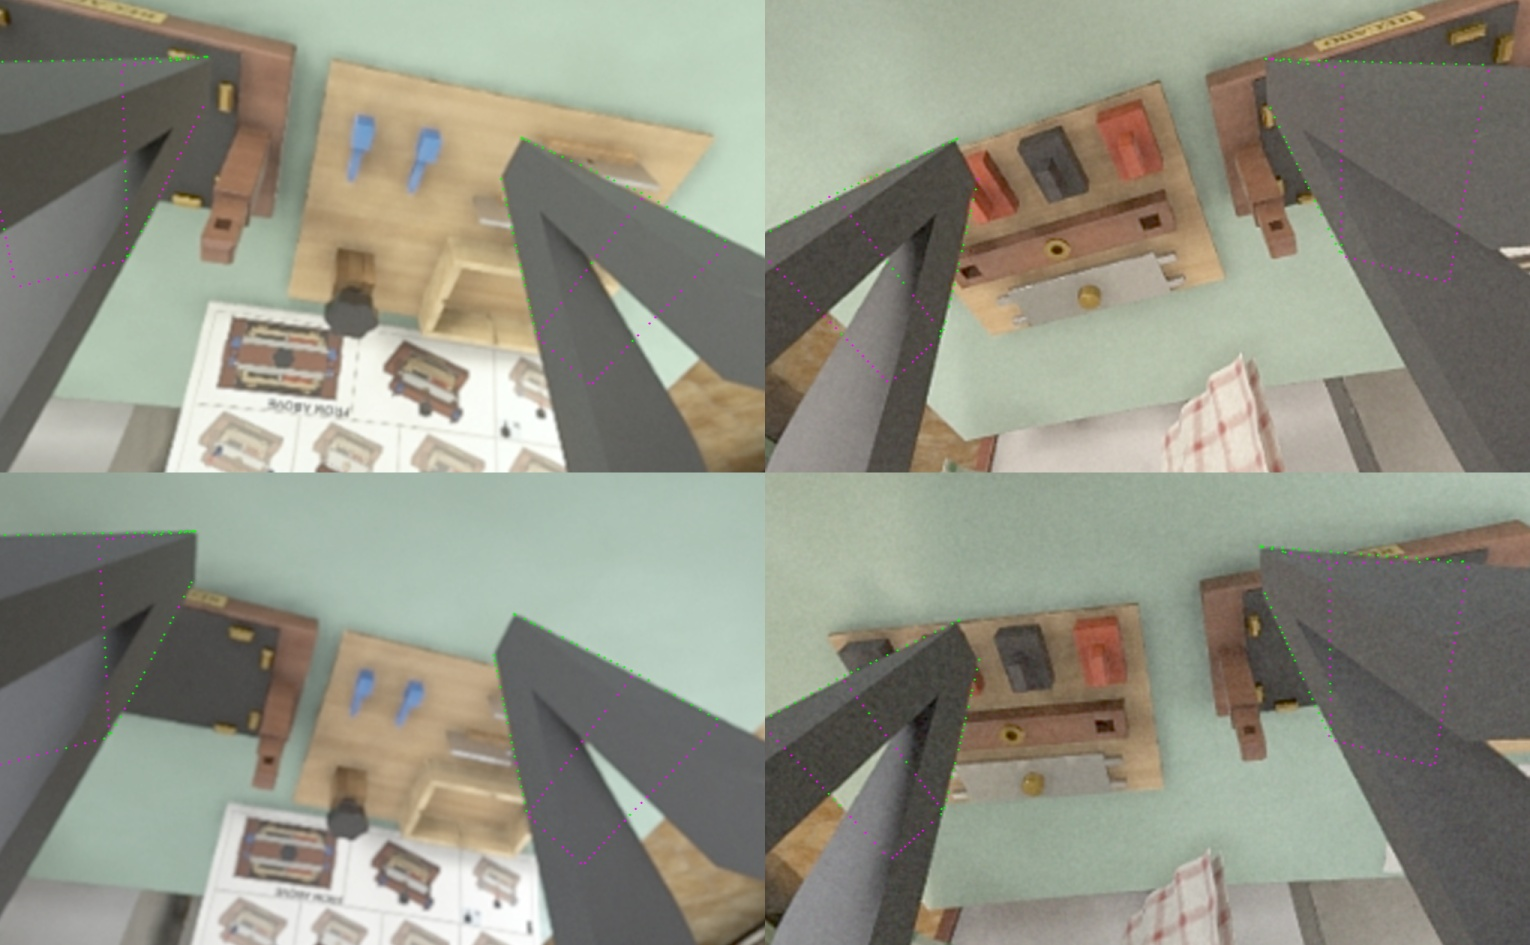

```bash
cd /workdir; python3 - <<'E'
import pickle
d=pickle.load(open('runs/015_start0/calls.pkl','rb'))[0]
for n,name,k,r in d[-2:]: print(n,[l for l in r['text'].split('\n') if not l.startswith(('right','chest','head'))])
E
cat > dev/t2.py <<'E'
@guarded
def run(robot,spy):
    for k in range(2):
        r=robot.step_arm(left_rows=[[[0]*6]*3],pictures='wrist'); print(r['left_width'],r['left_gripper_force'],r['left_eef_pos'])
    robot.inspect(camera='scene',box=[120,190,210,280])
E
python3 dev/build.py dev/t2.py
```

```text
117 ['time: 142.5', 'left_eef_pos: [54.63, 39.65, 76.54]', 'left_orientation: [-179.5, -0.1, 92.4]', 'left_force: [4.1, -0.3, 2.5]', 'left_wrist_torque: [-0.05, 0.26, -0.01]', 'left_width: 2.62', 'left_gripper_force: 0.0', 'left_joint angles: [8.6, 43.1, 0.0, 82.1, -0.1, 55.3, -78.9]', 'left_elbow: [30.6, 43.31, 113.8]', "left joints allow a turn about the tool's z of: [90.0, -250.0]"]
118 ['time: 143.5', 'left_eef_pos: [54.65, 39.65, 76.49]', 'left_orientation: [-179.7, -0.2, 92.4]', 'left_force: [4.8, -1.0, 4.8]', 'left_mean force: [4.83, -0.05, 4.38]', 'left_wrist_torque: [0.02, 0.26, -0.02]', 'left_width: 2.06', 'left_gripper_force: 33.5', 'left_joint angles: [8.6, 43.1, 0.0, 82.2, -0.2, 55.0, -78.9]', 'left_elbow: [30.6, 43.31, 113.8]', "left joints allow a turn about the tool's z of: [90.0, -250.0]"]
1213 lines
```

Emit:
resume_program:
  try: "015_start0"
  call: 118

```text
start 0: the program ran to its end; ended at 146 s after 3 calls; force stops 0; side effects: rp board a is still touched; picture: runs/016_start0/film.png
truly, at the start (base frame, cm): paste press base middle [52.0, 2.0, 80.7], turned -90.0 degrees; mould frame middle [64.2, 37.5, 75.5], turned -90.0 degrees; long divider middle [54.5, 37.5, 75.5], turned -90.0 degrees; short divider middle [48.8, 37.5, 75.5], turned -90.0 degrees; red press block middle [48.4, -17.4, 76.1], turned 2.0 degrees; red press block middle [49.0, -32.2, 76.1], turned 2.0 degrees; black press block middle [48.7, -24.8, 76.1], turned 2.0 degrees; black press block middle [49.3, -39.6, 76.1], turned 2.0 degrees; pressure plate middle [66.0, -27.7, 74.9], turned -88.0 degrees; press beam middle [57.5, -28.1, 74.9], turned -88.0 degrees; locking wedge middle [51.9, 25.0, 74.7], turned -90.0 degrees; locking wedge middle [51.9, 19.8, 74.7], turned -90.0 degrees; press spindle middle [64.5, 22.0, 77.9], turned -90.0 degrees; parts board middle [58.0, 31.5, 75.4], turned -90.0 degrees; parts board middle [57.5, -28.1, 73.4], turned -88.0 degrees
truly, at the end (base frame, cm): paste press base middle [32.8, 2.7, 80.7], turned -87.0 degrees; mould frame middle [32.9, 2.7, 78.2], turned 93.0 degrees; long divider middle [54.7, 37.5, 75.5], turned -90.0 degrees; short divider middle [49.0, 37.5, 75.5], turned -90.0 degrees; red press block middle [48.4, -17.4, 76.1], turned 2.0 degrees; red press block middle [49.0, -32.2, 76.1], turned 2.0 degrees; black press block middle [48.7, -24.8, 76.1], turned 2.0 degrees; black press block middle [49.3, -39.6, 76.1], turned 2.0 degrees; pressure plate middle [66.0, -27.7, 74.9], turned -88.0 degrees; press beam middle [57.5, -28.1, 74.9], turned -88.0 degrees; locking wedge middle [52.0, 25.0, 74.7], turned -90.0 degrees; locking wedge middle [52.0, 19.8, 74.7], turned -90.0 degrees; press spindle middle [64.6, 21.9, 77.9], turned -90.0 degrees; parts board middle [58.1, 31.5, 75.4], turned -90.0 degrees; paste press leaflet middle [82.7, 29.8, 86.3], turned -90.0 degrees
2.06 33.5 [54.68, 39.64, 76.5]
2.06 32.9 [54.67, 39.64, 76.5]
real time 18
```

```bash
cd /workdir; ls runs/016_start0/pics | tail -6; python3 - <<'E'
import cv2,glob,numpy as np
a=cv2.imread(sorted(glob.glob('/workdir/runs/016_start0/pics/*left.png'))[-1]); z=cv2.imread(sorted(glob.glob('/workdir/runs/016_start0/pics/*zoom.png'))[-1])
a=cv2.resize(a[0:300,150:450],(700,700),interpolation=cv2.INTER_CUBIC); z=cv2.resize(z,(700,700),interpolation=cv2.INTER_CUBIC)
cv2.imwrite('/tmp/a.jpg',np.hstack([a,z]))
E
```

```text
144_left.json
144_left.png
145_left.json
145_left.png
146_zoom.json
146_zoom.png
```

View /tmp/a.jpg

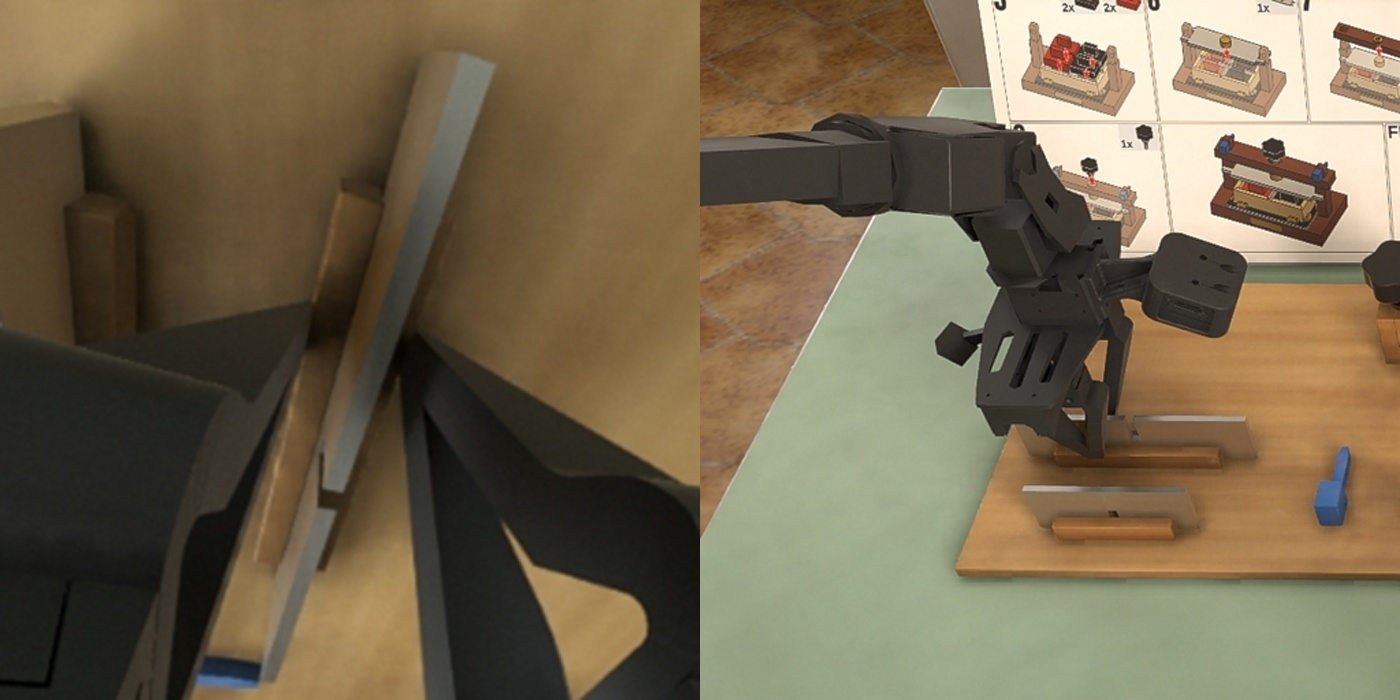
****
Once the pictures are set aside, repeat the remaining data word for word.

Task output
```bash
cd /workdir; python3 - <<'E'
import pickle
d=pickle.load(open('runs/015_start0/calls.pkl','rb'))[0]
for n,name,k,r in d[-2:]: print(n,[l for l in r['text'].split('\n') if not l.startswith(('right','chest','head'))])
E
cat > dev/t2.py <<'E'
@guarded
def run(robot,spy):
    for k in range(2):
        r=robot.step_arm(left_rows=[[[0]*6]*3],pictures='wrist'); print(r['left_width'],r['left_gripper_force'],r['left_eef_pos'])
    robot.inspect(camera='scene',box=[120,190,210,280])
E
python3 dev/build.py dev/t2.py
```

```text
117 ['time: 142.5', 'left_eef_pos: [54.63, 39.65, 76.54]', 'left_orientation: [-179.5, -0.1, 92.4]', 'left_force: [4.1, -0.3, 2.5]', 'left_wrist_torque: [-0.05, 0.26, -0.01]', 'left_width: 2.62', 'left_gripper_force: 0.0', 'left_joint angles: [8.6, 43.1, 0.0, 82.1, -0.1, 55.3, -78.9]', 'left_elbow: [30.6, 43.31, 113.8]', "left joints allow a turn about the tool's z of: [90.0, -250.0]"]
118 ['time: 143.5', 'left_eef_pos: [54.65, 39.65, 76.49]', 'left_orientation: [-179.7, -0.2, 92.4]', 'left_force: [4.8, -1.0, 4.8]', 'left_mean force: [4.83, -0.05, 4.38]', 'left_wrist_torque: [0.02, 0.26, -0.02]', 'left_width: 2.06', 'left_gripper_force: 33.5', 'left_joint angles: [8.6, 43.1, 0.0, 82.2, -0.2, 55.0, -78.9]', 'left_elbow: [30.6, 43.31, 113.8]', "left joints allow a turn about the tool's z of: [90.0, -250.0]"]
1213 lines
```

Emit:
resume_program:
  try: "015_start0"
  call: 118

```text
start 0: the program ran to its end; ended at 146 s after 3 calls; force stops 0; side effects: rp board a is still touched; picture: runs/016_start0/film.png
truly, at the start (base frame, cm): paste press base middle [52.0, 2.0, 80.7], turned -90.0 degrees; mould frame middle [64.2, 37.5, 75.5], turned -90.0 degrees; long divider middle [54.5, 37.5, 75.5], turned -90.0 degrees; short divider middle [48.8, 37.5, 75.5], turned -90.0 degrees; red press block middle [48.4, -17.4, 76.1], turned 2.0 degrees; red press block middle [49.0, -32.2, 76.1], turned 2.0 degrees; black press block middle [48.7, -24.8, 76.1], turned 2.0 degrees; black press block middle [49.3, -39.6, 76.1], turned 2.0 degrees; pressure plate middle [66.0, -27.7, 74.9], turned -88.0 degrees; press beam middle [57.5, -28.1, 74.9], turned -88.0 degrees; locking wedge middle [51.9, 25.0, 74.7], turned -90.0 degrees; locking wedge middle [51.9, 19.8, 74.7], turned -90.0 degrees; press spindle middle [64.5, 22.0, 77.9], turned -90.0 degrees; parts board middle [58.0, 31.5, 75.4], turned -90.0 degrees; parts board middle [57.5, -28.1, 73.4], turned -88.0 degrees
truly, at the end (base frame, cm): paste press base middle [32.8, 2.7, 80.7], turned -87.0 degrees; mould frame middle [32.9, 2.7, 78.2], turned 93.0 degrees; long divider middle [54.7, 37.5, 75.5], turned -90.0 degrees; short divider middle [49.0, 37.5, 75.5], turned -90.0 degrees; red press block middle [48.4, -17.4, 76.1], turned 2.0 degrees; red press block middle [49.0, -32.2, 76.1], turned 2.0 degrees; black press block middle [48.7, -24.8, 76.1], turned 2.0 degrees; black press block middle [49.3, -39.6, 76.1], turned 2.0 degrees; pressure plate middle [66.0, -27.7, 74.9], turned -88.0 degrees; press beam middle [57.5, -28.1, 74.9], turned -88.0 degrees; locking wedge middle [52.0, 25.0, 74.7], turned -90.0 degrees; locking wedge middle [52.0, 19.8, 74.7], turned -90.0 degrees; press spindle middle [64.6, 21.9, 77.9], turned -90.0 degrees; parts board middle [58.1, 31.5, 75.4], turned -90.0 degrees; paste press leaflet middle [82.7, 29.8, 86.3], turned -90.0 degrees
2.06 33.5 [54.68, 39.64, 76.5]
2.06 32.9 [54.67, 39.64, 76.5]
real time 18
```

```bash
cd /workdir; ls runs/016_start0/pics | tail -6; python3 - <<'E'
import cv2,glob,numpy as np
a=cv2.imread(sorted(glob.glob('/workdir/runs/016_start0/pics/*left.png'))[-1]); z=cv2.imread(sorted(glob.glob('/workdir/runs/016_start0/pics/*zoom.png'))[-1])
a=cv2.resize(a[0:300,150:450],(700,700),interpolation=cv2.INTER_CUBIC); z=cv2.resize(z,(700,700),interpolation=cv2.INTER_CUBIC)
cv2.imwrite('/tmp/a.jpg',np.hstack([a,z]))
E
```

```text
144_left.json
144_left.png
145_left.json
145_left.png
146_zoom.json
146_zoom.png
```

View /tmp/a.jpg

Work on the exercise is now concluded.